The first Woonsocket (PF-32), originally classified as PG-140 and re-designated PF-32 on 25 June 1943, was laid down under a Maritime Commission contract (MC hull 1443) on 12 August 1943 at the Walter Butler Shipbuilding Company in Superior, Wisconsin; launched on 27 September 1943, sponsored by Mrs. Ernest E. Dupre, wife of the mayor of Woonsocket; ferried to the Boston Navy Yard for completion; accepted by the Navy on 27 July 1944; and commissioned with a Coast Guard crew on 1 September 1944, with Commander William J. Conley, USCG, in command.
Service history
Following shakedown off Bermuda, Woonsocket returned to Boston for conversion to a weather ship before proceeding to Newfoundland, arriving at NS Argentia on 30 October.
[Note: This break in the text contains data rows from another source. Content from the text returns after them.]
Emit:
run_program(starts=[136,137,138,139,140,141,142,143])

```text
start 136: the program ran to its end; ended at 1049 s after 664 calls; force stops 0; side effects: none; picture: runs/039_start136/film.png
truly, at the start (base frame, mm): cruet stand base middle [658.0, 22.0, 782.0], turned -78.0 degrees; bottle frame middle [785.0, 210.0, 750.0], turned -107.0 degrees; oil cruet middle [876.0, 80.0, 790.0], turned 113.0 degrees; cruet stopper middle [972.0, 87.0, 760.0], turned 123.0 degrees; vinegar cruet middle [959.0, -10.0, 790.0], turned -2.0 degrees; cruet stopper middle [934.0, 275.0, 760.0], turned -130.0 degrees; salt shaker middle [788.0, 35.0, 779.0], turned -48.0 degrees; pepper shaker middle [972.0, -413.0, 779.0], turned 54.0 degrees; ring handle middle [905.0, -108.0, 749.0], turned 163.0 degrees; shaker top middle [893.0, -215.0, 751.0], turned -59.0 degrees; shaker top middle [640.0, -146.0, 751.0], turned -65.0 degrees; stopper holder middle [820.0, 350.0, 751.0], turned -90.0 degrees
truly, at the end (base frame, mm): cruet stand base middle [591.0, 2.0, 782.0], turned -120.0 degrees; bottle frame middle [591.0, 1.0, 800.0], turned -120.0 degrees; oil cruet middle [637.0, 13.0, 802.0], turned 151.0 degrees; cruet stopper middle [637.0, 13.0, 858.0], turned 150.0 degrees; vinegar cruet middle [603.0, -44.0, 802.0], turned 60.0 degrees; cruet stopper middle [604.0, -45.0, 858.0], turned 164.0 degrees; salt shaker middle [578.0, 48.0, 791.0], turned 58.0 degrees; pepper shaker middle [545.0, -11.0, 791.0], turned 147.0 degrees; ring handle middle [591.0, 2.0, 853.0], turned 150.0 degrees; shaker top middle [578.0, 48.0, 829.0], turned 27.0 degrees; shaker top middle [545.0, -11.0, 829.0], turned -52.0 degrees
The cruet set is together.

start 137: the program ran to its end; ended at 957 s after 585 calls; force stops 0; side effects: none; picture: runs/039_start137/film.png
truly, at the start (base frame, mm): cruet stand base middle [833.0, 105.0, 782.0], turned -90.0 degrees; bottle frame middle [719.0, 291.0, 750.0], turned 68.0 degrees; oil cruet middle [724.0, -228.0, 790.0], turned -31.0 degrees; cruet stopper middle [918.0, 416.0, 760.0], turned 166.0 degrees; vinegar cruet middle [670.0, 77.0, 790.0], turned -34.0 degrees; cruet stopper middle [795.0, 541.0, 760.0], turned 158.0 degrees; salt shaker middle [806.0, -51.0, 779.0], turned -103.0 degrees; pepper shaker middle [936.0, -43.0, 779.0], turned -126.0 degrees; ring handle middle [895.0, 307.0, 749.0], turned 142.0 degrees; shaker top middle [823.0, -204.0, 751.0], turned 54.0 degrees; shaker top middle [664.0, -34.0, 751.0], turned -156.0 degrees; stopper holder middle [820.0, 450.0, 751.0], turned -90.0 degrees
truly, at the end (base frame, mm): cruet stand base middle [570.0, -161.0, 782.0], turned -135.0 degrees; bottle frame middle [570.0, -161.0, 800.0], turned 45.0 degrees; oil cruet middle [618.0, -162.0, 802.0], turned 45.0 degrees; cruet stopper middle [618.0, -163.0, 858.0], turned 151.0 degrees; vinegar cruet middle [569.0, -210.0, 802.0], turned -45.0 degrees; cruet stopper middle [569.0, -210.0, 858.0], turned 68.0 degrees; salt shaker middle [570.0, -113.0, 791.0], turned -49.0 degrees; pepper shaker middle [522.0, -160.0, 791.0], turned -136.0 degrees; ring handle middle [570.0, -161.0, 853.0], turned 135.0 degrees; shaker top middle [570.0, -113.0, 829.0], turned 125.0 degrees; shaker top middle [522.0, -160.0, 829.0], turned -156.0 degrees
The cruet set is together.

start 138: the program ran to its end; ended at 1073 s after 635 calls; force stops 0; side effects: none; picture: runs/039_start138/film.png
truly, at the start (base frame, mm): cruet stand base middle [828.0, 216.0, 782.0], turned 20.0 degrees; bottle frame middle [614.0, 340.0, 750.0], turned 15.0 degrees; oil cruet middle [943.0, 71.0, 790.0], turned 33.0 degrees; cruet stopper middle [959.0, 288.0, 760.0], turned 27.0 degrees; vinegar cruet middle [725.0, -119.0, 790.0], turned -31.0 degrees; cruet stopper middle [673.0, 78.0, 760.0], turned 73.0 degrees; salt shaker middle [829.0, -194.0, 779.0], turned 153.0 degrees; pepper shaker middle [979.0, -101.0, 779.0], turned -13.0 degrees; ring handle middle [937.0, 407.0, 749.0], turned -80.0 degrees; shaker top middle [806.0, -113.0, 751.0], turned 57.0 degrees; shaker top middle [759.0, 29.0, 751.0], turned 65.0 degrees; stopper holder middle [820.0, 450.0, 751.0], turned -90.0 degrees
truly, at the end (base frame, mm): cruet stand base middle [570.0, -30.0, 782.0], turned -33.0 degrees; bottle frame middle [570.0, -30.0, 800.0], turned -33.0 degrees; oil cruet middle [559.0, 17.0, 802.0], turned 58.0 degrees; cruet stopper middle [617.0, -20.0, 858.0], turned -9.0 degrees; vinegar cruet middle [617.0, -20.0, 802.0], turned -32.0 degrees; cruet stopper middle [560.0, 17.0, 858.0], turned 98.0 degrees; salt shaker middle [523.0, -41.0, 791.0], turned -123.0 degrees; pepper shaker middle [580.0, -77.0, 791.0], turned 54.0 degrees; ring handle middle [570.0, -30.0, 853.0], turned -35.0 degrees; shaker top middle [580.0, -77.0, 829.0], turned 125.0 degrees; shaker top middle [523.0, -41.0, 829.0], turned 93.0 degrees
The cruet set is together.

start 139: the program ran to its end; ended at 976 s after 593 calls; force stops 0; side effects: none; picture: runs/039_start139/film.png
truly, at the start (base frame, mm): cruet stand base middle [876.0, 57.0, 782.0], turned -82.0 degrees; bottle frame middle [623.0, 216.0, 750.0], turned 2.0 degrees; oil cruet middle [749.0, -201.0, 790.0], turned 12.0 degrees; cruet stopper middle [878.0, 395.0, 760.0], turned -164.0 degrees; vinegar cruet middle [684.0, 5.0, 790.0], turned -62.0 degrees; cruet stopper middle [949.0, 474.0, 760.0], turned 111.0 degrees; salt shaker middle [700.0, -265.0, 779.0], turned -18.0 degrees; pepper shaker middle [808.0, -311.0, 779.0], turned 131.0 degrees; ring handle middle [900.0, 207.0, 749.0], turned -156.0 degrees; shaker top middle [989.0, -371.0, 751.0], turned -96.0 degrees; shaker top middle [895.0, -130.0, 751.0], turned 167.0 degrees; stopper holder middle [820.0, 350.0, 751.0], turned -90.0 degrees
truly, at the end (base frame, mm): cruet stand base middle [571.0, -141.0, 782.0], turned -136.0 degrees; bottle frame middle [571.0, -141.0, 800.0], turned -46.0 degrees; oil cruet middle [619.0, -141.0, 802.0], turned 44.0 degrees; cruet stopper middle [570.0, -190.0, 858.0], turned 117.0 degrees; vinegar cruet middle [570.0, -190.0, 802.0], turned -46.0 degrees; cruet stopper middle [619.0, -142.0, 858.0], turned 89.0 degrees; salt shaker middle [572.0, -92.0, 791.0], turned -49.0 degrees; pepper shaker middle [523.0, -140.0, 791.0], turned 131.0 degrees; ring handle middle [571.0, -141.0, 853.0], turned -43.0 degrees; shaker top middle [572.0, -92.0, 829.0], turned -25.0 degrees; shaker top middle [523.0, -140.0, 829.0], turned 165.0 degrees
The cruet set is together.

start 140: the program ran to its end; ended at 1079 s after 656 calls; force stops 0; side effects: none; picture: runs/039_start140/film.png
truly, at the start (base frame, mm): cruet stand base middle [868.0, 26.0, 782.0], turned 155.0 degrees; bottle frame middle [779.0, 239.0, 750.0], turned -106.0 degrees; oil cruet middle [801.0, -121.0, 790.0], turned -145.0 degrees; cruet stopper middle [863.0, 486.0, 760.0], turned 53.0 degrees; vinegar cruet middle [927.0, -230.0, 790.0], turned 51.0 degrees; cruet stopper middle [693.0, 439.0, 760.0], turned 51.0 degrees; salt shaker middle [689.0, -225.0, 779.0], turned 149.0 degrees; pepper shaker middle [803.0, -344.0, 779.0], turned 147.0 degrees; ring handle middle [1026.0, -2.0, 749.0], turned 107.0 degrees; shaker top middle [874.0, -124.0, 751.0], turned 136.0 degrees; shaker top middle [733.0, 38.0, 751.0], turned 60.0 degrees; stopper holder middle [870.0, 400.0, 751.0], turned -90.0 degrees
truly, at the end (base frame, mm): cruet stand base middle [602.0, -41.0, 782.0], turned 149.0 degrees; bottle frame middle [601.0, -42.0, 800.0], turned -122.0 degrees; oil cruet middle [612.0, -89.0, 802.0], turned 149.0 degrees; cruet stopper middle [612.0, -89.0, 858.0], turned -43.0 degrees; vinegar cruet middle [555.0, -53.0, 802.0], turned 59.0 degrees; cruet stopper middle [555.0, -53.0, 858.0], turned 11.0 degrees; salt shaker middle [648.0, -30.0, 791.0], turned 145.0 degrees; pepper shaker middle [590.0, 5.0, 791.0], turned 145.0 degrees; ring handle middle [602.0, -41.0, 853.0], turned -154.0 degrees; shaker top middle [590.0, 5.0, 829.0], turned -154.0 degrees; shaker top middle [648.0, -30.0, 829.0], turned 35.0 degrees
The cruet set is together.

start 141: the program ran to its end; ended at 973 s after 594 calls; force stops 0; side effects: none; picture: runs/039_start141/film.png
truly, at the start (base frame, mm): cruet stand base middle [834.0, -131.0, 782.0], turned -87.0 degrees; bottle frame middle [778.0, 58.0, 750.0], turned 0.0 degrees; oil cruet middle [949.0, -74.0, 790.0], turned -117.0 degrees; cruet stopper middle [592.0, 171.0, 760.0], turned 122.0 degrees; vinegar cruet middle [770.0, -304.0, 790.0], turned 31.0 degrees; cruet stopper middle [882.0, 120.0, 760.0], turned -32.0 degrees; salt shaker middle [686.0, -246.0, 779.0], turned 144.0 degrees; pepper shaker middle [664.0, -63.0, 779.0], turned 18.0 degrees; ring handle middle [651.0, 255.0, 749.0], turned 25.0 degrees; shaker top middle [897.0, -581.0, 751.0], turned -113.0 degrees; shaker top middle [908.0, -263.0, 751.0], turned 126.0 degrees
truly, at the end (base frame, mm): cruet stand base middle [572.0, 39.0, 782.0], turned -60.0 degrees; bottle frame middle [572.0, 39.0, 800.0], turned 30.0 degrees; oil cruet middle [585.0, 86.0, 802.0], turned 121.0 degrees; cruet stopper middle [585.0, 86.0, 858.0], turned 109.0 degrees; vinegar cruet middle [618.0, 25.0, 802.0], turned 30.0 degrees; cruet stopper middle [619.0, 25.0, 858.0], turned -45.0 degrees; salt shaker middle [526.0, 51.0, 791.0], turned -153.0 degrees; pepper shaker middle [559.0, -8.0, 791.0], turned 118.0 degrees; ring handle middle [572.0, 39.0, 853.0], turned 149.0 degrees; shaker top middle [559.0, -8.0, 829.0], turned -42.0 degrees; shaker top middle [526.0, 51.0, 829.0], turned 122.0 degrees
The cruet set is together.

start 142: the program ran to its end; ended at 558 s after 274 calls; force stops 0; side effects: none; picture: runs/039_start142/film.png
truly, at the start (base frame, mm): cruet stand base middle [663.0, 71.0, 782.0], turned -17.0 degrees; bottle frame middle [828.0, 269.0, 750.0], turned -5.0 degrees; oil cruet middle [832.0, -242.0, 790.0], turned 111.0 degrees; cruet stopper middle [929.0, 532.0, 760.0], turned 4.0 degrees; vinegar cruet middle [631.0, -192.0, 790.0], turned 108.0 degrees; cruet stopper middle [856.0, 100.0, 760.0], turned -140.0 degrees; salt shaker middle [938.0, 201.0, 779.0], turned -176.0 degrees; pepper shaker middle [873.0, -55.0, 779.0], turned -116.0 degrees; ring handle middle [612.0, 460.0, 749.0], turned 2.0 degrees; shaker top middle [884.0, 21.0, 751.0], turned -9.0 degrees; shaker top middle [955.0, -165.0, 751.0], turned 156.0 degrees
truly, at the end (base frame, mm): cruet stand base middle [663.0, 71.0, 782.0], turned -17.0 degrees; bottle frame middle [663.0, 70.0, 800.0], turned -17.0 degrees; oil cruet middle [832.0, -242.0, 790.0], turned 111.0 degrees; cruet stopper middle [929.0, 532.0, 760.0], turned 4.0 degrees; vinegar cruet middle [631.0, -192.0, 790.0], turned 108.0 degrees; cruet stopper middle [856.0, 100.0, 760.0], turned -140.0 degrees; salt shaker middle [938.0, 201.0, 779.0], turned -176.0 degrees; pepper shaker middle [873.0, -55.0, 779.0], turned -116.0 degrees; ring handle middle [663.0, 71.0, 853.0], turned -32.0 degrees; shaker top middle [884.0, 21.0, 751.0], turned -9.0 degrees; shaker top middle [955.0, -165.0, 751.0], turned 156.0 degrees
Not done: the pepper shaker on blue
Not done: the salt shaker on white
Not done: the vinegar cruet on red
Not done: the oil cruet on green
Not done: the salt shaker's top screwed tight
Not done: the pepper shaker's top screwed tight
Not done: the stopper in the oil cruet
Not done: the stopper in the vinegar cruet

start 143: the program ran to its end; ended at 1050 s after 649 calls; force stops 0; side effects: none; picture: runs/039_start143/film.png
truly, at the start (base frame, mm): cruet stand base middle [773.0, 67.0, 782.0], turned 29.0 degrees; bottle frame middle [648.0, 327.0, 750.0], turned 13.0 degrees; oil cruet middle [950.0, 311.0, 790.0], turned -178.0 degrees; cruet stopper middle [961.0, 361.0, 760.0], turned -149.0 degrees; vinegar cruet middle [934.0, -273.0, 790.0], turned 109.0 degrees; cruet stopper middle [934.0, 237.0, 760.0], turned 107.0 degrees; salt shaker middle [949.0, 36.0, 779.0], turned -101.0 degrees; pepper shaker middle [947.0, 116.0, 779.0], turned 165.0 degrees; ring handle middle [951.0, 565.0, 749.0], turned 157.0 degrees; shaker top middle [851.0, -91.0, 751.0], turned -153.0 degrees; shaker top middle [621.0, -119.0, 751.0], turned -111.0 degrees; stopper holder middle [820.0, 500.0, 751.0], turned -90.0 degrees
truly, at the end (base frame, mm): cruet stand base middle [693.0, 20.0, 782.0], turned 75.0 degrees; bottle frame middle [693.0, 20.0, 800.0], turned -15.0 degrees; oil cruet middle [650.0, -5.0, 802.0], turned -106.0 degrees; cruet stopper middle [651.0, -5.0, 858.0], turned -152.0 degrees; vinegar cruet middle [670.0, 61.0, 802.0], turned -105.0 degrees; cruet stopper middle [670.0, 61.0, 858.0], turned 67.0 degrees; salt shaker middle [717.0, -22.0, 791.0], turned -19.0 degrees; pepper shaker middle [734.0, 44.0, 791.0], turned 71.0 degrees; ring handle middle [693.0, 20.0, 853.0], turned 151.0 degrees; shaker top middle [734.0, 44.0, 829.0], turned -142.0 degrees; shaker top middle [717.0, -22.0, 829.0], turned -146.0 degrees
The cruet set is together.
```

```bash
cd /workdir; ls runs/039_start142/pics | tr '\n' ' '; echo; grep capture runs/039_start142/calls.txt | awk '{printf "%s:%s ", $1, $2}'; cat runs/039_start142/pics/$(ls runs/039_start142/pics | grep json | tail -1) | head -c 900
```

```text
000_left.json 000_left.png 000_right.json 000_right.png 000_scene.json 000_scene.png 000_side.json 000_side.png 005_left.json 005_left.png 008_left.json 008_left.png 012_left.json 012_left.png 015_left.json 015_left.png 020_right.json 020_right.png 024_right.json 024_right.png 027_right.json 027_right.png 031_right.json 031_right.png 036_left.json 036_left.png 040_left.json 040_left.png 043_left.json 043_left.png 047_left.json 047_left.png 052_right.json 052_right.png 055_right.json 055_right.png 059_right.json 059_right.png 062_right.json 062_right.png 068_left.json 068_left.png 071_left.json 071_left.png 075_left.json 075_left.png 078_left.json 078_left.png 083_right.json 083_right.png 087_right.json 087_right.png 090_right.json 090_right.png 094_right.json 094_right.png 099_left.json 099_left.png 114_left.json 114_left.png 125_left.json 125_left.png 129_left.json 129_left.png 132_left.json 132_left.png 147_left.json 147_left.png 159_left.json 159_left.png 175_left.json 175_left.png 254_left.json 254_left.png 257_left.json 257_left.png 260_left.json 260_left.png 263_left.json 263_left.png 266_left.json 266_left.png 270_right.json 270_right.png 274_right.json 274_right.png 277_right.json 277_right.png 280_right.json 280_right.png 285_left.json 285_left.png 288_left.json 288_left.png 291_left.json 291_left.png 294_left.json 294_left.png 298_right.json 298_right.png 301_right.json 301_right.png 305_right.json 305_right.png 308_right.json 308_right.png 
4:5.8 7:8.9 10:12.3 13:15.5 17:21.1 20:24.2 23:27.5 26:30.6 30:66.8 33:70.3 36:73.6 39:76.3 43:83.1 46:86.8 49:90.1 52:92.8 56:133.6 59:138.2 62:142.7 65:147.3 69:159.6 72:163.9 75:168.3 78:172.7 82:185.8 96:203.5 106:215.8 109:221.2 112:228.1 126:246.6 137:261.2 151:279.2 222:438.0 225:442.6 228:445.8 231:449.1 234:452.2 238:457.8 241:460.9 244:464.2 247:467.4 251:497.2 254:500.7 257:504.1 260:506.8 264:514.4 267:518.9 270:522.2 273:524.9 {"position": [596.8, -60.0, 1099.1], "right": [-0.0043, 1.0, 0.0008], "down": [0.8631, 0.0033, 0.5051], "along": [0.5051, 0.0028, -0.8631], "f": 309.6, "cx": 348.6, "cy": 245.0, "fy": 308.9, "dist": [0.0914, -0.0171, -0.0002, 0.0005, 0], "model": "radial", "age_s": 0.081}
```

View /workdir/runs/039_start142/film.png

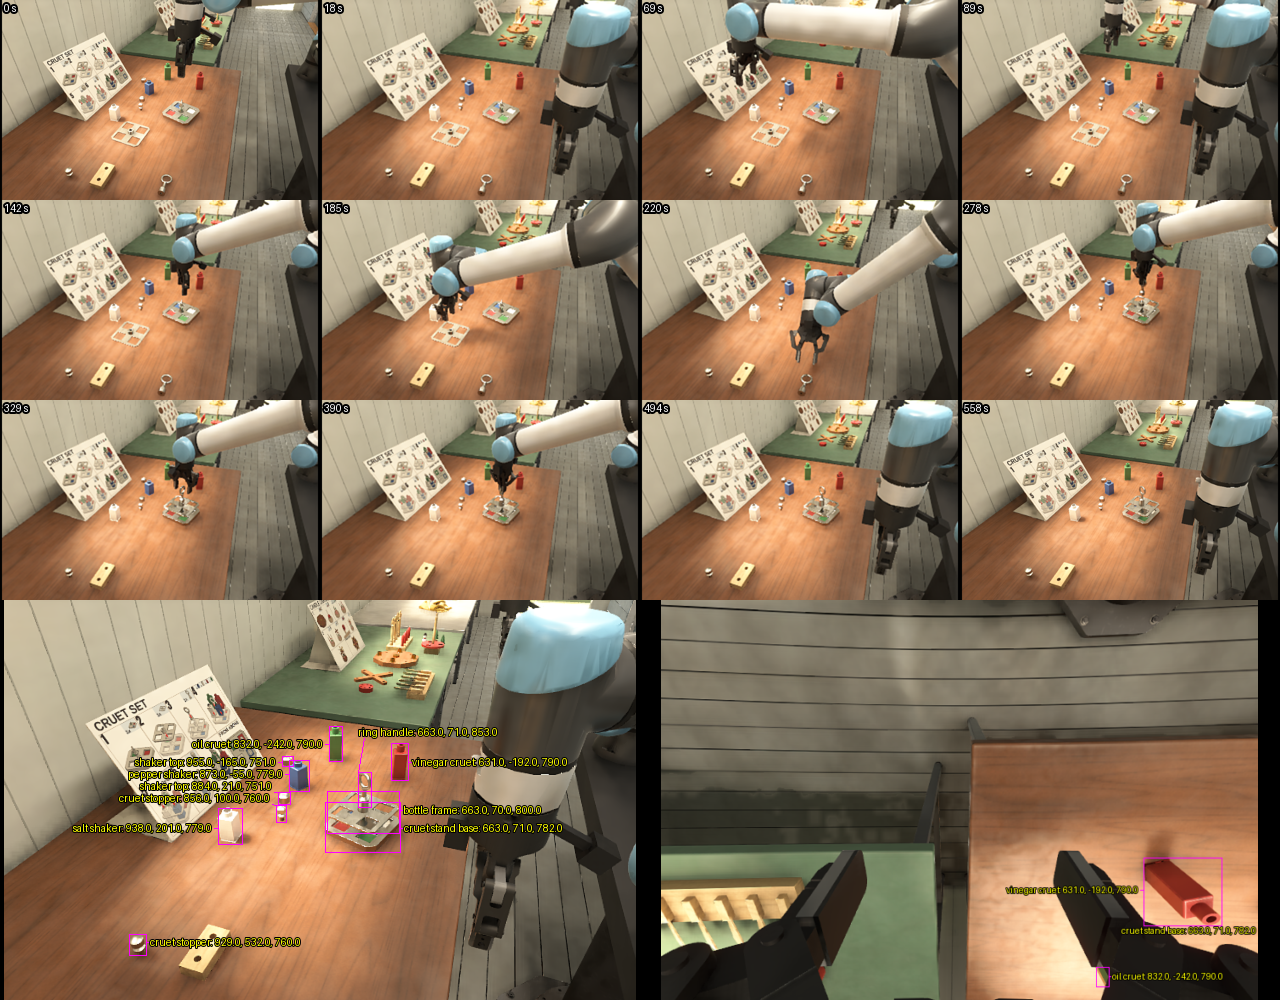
She performed meteorological charting duties off Newfoundland through the end of World War II and into the early months of 1946. She was decommissioned by the Navy on 16 March 1946 and recommissioned simultaneously by the Coast Guard on a loan basis. Woonsocket served with the Coast Guard until her final decommissioning on 18 September 1946 at New Orleans, Louisiana
Struck from the Navy list on 14 May 1947, the frigate was subsequently transferred to the Government of Peru. She served the Peruvian Navy first as Teniente Galvez (F 1) and later simply as Galvez. Reclassified FE-1, she was decommissioned in 1961, and later broken up.